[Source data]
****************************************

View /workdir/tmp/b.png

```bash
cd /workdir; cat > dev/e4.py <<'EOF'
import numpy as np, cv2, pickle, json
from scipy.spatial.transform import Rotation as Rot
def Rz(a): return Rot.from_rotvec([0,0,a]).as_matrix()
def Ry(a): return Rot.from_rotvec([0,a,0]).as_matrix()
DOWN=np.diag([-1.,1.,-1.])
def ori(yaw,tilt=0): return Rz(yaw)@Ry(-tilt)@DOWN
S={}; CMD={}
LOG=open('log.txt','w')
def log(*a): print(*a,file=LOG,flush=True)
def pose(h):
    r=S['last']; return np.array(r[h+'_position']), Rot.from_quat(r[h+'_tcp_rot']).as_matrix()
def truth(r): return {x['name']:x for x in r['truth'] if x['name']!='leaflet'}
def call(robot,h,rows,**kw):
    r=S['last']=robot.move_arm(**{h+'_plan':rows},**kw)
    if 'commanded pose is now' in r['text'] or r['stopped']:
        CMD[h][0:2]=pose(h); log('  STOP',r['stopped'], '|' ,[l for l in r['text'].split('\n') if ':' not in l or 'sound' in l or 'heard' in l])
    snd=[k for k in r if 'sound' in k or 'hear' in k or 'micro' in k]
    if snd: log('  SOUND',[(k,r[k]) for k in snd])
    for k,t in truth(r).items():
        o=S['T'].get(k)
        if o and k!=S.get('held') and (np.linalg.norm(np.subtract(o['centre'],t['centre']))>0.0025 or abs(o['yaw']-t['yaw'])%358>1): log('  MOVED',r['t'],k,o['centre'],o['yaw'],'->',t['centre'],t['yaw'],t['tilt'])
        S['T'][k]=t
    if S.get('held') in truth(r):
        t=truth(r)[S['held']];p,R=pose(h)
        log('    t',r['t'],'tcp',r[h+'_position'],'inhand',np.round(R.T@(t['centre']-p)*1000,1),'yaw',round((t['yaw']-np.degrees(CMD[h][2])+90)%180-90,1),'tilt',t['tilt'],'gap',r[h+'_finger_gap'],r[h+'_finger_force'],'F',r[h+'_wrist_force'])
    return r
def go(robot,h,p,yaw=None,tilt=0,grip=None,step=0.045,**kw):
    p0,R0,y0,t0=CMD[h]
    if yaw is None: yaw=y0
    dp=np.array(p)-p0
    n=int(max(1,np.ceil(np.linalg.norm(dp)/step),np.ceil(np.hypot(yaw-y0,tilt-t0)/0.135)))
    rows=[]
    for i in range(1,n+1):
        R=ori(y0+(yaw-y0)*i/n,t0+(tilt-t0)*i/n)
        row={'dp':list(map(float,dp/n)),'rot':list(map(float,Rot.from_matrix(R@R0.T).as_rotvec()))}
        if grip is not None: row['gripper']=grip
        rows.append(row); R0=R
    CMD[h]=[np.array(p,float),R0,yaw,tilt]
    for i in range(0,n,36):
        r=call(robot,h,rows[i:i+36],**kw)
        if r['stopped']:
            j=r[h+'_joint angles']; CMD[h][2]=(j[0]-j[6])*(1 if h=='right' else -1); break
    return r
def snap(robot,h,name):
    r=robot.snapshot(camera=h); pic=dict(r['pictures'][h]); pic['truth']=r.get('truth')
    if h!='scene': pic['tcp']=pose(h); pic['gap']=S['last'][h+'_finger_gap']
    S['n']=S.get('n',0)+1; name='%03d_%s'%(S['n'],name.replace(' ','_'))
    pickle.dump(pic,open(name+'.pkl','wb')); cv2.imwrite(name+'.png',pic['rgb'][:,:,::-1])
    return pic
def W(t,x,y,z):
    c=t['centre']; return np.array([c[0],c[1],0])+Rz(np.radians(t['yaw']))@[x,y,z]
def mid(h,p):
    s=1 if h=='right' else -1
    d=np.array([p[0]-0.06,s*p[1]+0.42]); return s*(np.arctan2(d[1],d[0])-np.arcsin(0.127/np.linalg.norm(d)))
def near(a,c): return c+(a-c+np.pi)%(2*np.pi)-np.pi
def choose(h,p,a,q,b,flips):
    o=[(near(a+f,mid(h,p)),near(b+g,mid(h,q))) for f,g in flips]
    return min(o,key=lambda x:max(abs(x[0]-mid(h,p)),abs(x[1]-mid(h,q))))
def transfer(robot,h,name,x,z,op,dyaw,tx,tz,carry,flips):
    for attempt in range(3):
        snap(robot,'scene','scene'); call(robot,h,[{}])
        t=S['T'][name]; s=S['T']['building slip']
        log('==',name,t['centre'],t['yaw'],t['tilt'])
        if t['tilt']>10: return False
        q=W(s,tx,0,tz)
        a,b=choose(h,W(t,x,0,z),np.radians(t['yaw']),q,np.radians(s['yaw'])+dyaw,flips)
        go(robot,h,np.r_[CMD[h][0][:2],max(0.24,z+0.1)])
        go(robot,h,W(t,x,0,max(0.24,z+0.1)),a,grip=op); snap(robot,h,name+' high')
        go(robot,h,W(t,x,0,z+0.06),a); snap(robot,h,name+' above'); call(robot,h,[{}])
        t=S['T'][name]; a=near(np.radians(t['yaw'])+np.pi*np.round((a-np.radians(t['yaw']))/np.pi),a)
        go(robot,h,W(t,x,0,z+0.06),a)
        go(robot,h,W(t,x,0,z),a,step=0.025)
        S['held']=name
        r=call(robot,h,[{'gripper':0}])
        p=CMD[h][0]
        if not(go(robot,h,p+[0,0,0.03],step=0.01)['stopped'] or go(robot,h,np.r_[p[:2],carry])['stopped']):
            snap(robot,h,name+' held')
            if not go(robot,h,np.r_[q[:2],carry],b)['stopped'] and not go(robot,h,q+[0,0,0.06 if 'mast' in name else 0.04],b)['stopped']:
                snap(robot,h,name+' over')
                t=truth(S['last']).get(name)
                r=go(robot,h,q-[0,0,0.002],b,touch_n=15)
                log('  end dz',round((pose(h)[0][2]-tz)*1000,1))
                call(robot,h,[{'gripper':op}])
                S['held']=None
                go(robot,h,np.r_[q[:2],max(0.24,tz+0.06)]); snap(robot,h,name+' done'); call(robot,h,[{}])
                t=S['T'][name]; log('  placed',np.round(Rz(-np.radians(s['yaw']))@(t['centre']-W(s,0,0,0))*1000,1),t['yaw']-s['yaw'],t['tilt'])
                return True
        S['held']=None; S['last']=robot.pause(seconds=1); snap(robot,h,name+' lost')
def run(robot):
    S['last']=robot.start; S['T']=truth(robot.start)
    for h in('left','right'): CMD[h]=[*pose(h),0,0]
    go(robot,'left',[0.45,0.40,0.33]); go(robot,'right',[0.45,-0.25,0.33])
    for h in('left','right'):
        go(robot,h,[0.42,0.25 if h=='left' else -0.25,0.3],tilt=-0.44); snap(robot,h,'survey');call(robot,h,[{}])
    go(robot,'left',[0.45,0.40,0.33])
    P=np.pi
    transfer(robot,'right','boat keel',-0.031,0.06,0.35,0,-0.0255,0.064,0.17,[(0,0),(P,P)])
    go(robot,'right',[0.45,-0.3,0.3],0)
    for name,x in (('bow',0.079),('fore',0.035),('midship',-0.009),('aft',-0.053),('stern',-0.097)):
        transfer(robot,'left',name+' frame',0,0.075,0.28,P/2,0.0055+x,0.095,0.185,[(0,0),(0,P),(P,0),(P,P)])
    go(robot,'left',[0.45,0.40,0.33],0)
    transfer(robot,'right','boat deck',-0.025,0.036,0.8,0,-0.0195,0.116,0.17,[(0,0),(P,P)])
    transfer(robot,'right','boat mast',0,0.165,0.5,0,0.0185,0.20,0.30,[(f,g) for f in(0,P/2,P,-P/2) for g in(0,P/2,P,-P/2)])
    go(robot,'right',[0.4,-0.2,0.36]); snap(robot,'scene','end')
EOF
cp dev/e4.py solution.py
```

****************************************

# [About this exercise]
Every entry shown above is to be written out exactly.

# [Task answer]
View /workdir/tmp/b.png

```bash
cd /workdir; cat > dev/e4.py <<'EOF'
import numpy as np, cv2, pickle, json
from scipy.spatial.transform import Rotation as Rot
def Rz(a): return Rot.from_rotvec([0,0,a]).as_matrix()
def Ry(a): return Rot.from_rotvec([0,a,0]).as_matrix()
DOWN=np.diag([-1.,1.,-1.])
def ori(yaw,tilt=0): return Rz(yaw)@Ry(-tilt)@DOWN
S={}; CMD={}
LOG=open('log.txt','w')
def log(*a): print(*a,file=LOG,flush=True)
def pose(h):
    r=S['last']; return np.array(r[h+'_position']), Rot.from_quat(r[h+'_tcp_rot']).as_matrix()
def truth(r): return {x['name']:x for x in r['truth'] if x['name']!='leaflet'}
def call(robot,h,rows,**kw):
    r=S['last']=robot.move_arm(**{h+'_plan':rows},**kw)
    if 'commanded pose is now' in r['text'] or r['stopped']:
        CMD[h][0:2]=pose(h); log('  STOP',r['stopped'], '|' ,[l for l in r['text'].split('\n') if ':' not in l or 'sound' in l or 'heard' in l])
    snd=[k for k in r if 'sound' in k or 'hear' in k or 'micro' in k]
    if snd: log('  SOUND',[(k,r[k]) for k in snd])
    for k,t in truth(r).items():
        o=S['T'].get(k)
        if o and k!=S.get('held') and (np.linalg.norm(np.subtract(o['centre'],t['centre']))>0.0025 or abs(o['yaw']-t['yaw'])%358>1): log('  MOVED',r['t'],k,o['centre'],o['yaw'],'->',t['centre'],t['yaw'],t['tilt'])
        S['T'][k]=t
    if S.get('held') in truth(r):
        t=truth(r)[S['held']];p,R=pose(h)
        log('    t',r['t'],'tcp',r[h+'_position'],'inhand',np.round(R.T@(t['centre']-p)*1000,1),'yaw',round((t['yaw']-np.degrees(CMD[h][2])+90)%180-90,1),'tilt',t['tilt'],'gap',r[h+'_finger_gap'],r[h+'_finger_force'],'F',r[h+'_wrist_force'])
    return r
def go(robot,h,p,yaw=None,tilt=0,grip=None,step=0.045,**kw):
    p0,R0,y0,t0=CMD[h]
    if yaw is None: yaw=y0
    dp=np.array(p)-p0
    n=int(max(1,np.ceil(np.linalg.norm(dp)/step),np.ceil(np.hypot(yaw-y0,tilt-t0)/0.135)))
    rows=[]
    for i in range(1,n+1):
        R=ori(y0+(yaw-y0)*i/n,t0+(tilt-t0)*i/n)
        row={'dp':list(map(float,dp/n)),'rot':list(map(float,Rot.from_matrix(R@R0.T).as_rotvec()))}
        if grip is not None: row['gripper']=grip
        rows.append(row); R0=R
    CMD[h]=[np.array(p,float),R0,yaw,tilt]
    for i in range(0,n,36):
        r=call(robot,h,rows[i:i+36],**kw)
        if r['stopped']:
            j=r[h+'_joint angles']; CMD[h][2]=(j[0]-j[6])*(1 if h=='right' else -1); break
    return r
def snap(robot,h,name):
    r=robot.snapshot(camera=h); pic=dict(r['pictures'][h]); pic['truth']=r.get('truth')
    if h!='scene': pic['tcp']=pose(h); pic['gap']=S['last'][h+'_finger_gap']
    S['n']=S.get('n',0)+1; name='%03d_%s'%(S['n'],name.replace(' ','_'))
    pickle.dump(pic,open(name+'.pkl','wb')); cv2.imwrite(name+'.png',pic['rgb'][:,:,::-1])
    return pic
def W(t,x,y,z):
    c=t['centre']; return np.array([c[0],c[1],0])+Rz(np.radians(t['yaw']))@[x,y,z]
def mid(h,p):
    s=1 if h=='right' else -1
    d=np.array([p[0]-0.06,s*p[1]+0.42]); return s*(np.arctan2(d[1],d[0])-np.arcsin(0.127/np.linalg.norm(d)))
def near(a,c): return c+(a-c+np.pi)%(2*np.pi)-np.pi
def choose(h,p,a,q,b,flips):
    o=[(near(a+f,mid(h,p)),near(b+g,mid(h,q))) for f,g in flips]
    return min(o,key=lambda x:max(abs(x[0]-mid(h,p)),abs(x[1]-mid(h,q))))
def transfer(robot,h,name,x,z,op,dyaw,tx,tz,carry,flips):
    for attempt in range(3):
        snap(robot,'scene','scene'); call(robot,h,[{}])
        t=S['T'][name]; s=S['T']['building slip']
        log('==',name,t['centre'],t['yaw'],t['tilt'])
        if t['tilt']>10: return False
        q=W(s,tx,0,tz)
        a,b=choose(h,W(t,x,0,z),np.radians(t['yaw']),q,np.radians(s['yaw'])+dyaw,flips)
        go(robot,h,np.r_[CMD[h][0][:2],max(0.24,z+0.1)])
        go(robot,h,W(t,x,0,max(0.24,z+0.1)),a,grip=op); snap(robot,h,name+' high')
        go(robot,h,W(t,x,0,z+0.06),a); snap(robot,h,name+' above'); call(robot,h,[{}])
        t=S['T'][name]; a=near(np.radians(t['yaw'])+np.pi*np.round((a-np.radians(t['yaw']))/np.pi),a)
        go(robot,h,W(t,x,0,z+0.06),a)
        go(robot,h,W(t,x,0,z),a,step=0.025)
        S['held']=name
        r=call(robot,h,[{'gripper':0}])
        p=CMD[h][0]
        if not(go(robot,h,p+[0,0,0.03],step=0.01)['stopped'] or go(robot,h,np.r_[p[:2],carry])['stopped']):
            snap(robot,h,name+' held')
            if not go(robot,h,np.r_[q[:2],carry],b)['stopped'] and not go(robot,h,q+[0,0,0.06 if 'mast' in name else 0.04],b)['stopped']:
                snap(robot,h,name+' over')
                t=truth(S['last']).get(name)
                r=go(robot,h,q-[0,0,0.002],b,touch_n=15)
                log('  end dz',round((pose(h)[0][2]-tz)*1000,1))
                call(robot,h,[{'gripper':op}])
                S['held']=None
                go(robot,h,np.r_[q[:2],max(0.24,tz+0.06)]); snap(robot,h,name+' done'); call(robot,h,[{}])
                t=S['T'][name]; log('  placed',np.round(Rz(-np.radians(s['yaw']))@(t['centre']-W(s,0,0,0))*1000,1),t['yaw']-s['yaw'],t['tilt'])
                return True
        S['held']=None; S['last']=robot.pause(seconds=1); snap(robot,h,name+' lost')
def run(robot):
    S['last']=robot.start; S['T']=truth(robot.start)
    for h in('left','right'): CMD[h]=[*pose(h),0,0]
    go(robot,'left',[0.45,0.40,0.33]); go(robot,'right',[0.45,-0.25,0.33])
    for h in('left','right'):
        go(robot,h,[0.42,0.25 if h=='left' else -0.25,0.3],tilt=-0.44); snap(robot,h,'survey');call(robot,h,[{}])
    go(robot,'left',[0.45,0.40,0.33])
    P=np.pi
    transfer(robot,'right','boat keel',-0.031,0.06,0.35,0,-0.0255,0.064,0.17,[(0,0),(P,P)])
    go(robot,'right',[0.45,-0.3,0.3],0)
    for name,x in (('bow',0.079),('fore',0.035),('midship',-0.009),('aft',-0.053),('stern',-0.097)):
        transfer(robot,'left',name+' frame',0,0.075,0.28,P/2,0.0055+x,0.095,0.185,[(0,0),(0,P),(P,0),(P,P)])
    go(robot,'left',[0.45,0.40,0.33],0)
    transfer(robot,'right','boat deck',-0.025,0.036,0.8,0,-0.0195,0.116,0.17,[(0,0),(P,P)])
    transfer(robot,'right','boat mast',0,0.165,0.5,0,0.0185,0.20,0.30,[(f,g) for f in(0,P/2,P,-P/2) for g in(0,P/2,P,-P/2)])
    go(robot,'right',[0.4,-0.2,0.36]); snap(robot,'scene','end')
EOF
cp dev/e4.py solution.py
```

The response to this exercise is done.